Louis Desparr traded every morning from dawn to high noon. Then he closed up his stores. The Indians were invited to wander where they pleased and look at goods that they might wish to purchase the next day, but there was no trading in the fort of an afternoon.

Dancing Shadow took charge of the stock and guarded it with her two-direction eyes that saw all things in a single glance, as it appeared. With such a shepherd, sheep would hardly be stolen.

Louis Desparr was left free to conduct more important items of his affairs. For instance, he could interview the influential warriors and the big chiefs. He could chat with visitors from more distant tribes and invite them to come to this haven of just prices and good stock. He could estimate the importance of the men to whom he must give presents, and hit upon the heart’s desire of each one. For a heart’s desire is usually reasonably cheap, if it is a red man who is doing the desiring. A strip of red cloth may really, to him, be more than a string of ten war ponies. That was the secret of Desparr’s success.

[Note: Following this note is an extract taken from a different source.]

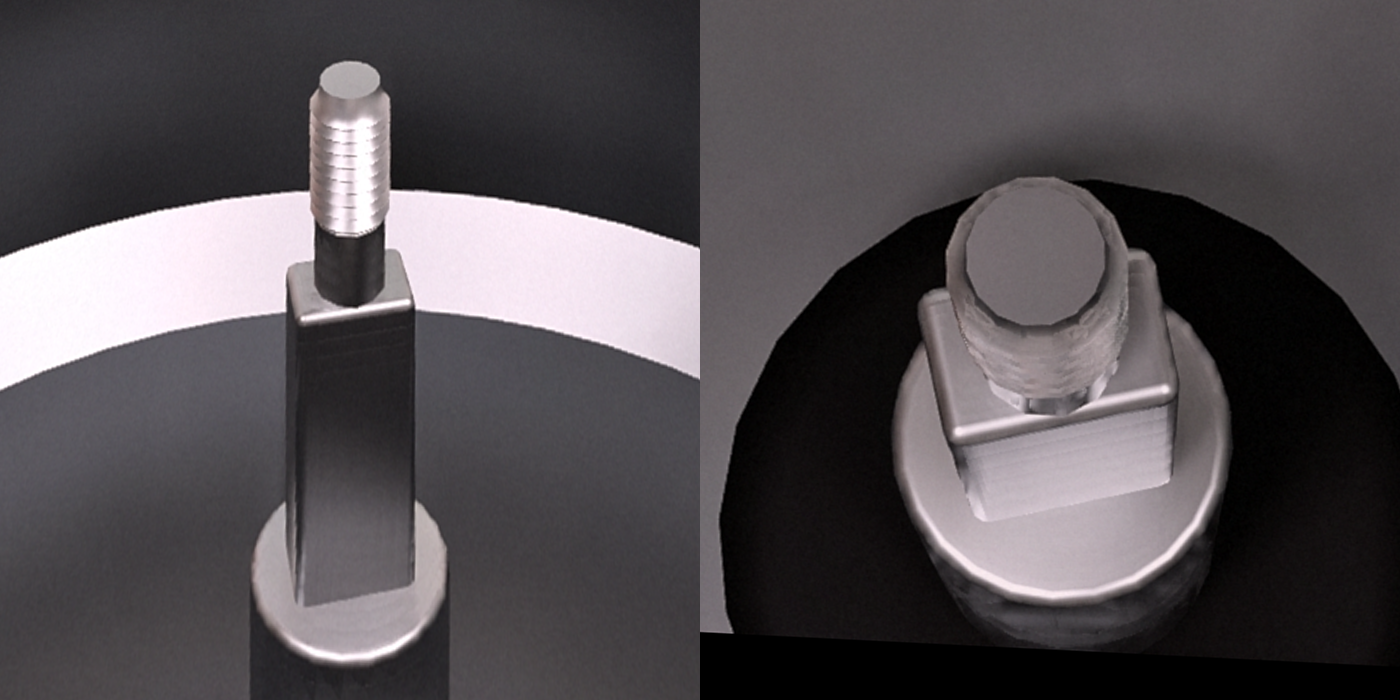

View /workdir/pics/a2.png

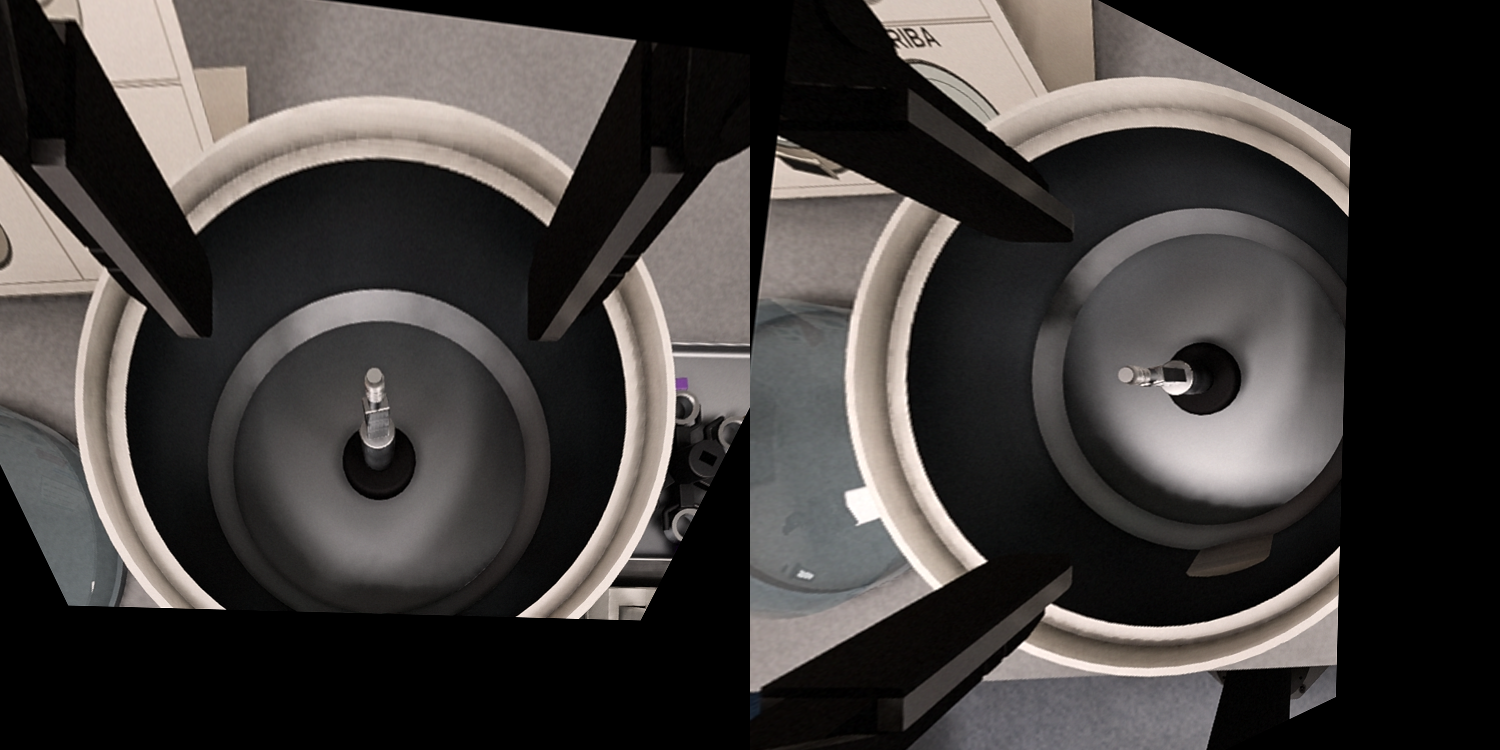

He saw his stores increasing. Marvelously they grew. He began to dispatch boatloads of furs in blunt-nosed, flatbottomed skiffs that could be poled or sailed downstream. For every half dozen or more of these, a narrow canoe would come nosing up the river, keeping to the shallows, delayed only by a few short portages and tugged by horses up to the fort. There, at Fort Lippewan, the stocks were unloaded, and so the trading went merrily on.

Louis Desparr, beginning almost at bedrock, already had cleaned up thousands of dollars in a single season, and a good part of that season was still to run. No wonder that he was content as he sat on the flat roof of his main building with Henry Lessing, the hunter and trapper, both of them smoking long-stemmed pipes. The tobacco was so good—having just arrived, and being in the height of its unspoiled strength and richness of flavor—that now and again, drawing a long whiff, they half closed their eyes. Henry Lessing was an old acquaintance. Now he looked at the bustle below them, where the crowds of children, squaws, and braves were passing and re-passing, with a few white men of various kinds mixed among them. He looked at this bustle and nodded.

“You’re gonna get rich, Louis,” he said.

“You’ll do this one day,” said Louis.

“I ain’t a thinker,” said the other very frankly. He waved his hand beyond the palisade, where the Indian encampments were spread. There were three distinct sections of three distinct Blackfeet tribes then present. So commodious was the land that there was plenty of space for all of them to have camps where water and wood would be easy to get at, and where there was open country, besides, to race their horses and to play their games. The wigwams, half seen through the trees, shone like snow. Voices came shouting faint and far from the open land. Some young men were flogging half a dozen ponies as they raced out to a rock and back around it. Their long hair streamed out behind them. “I’ll keep to that,” said Henry Lessing. He shook his head. His skin was white, but his soul was now Indian. The other did not argue. He knew that in his own soul there was a great deal of the same urge. To make money was a very pleasant thing. But to be beyond the need of money was, in a way, a yet pleasanter state.

Lessing again looked down into the yard of the fort. “There’s the tenderfoot again,” he said.

“Which one?” said the trader.

“The one that can talk the Blackfoot language.”

“Is he still hunting?”

“Still hunting.” Lessing nodded. “Still looking at faces. Have you found out what he wants?”

“He won’t talk,” said Louis Desparr. “He’ll only look.” As though the subject were irresistibly interesting, he leaned forward until he could see the man in question.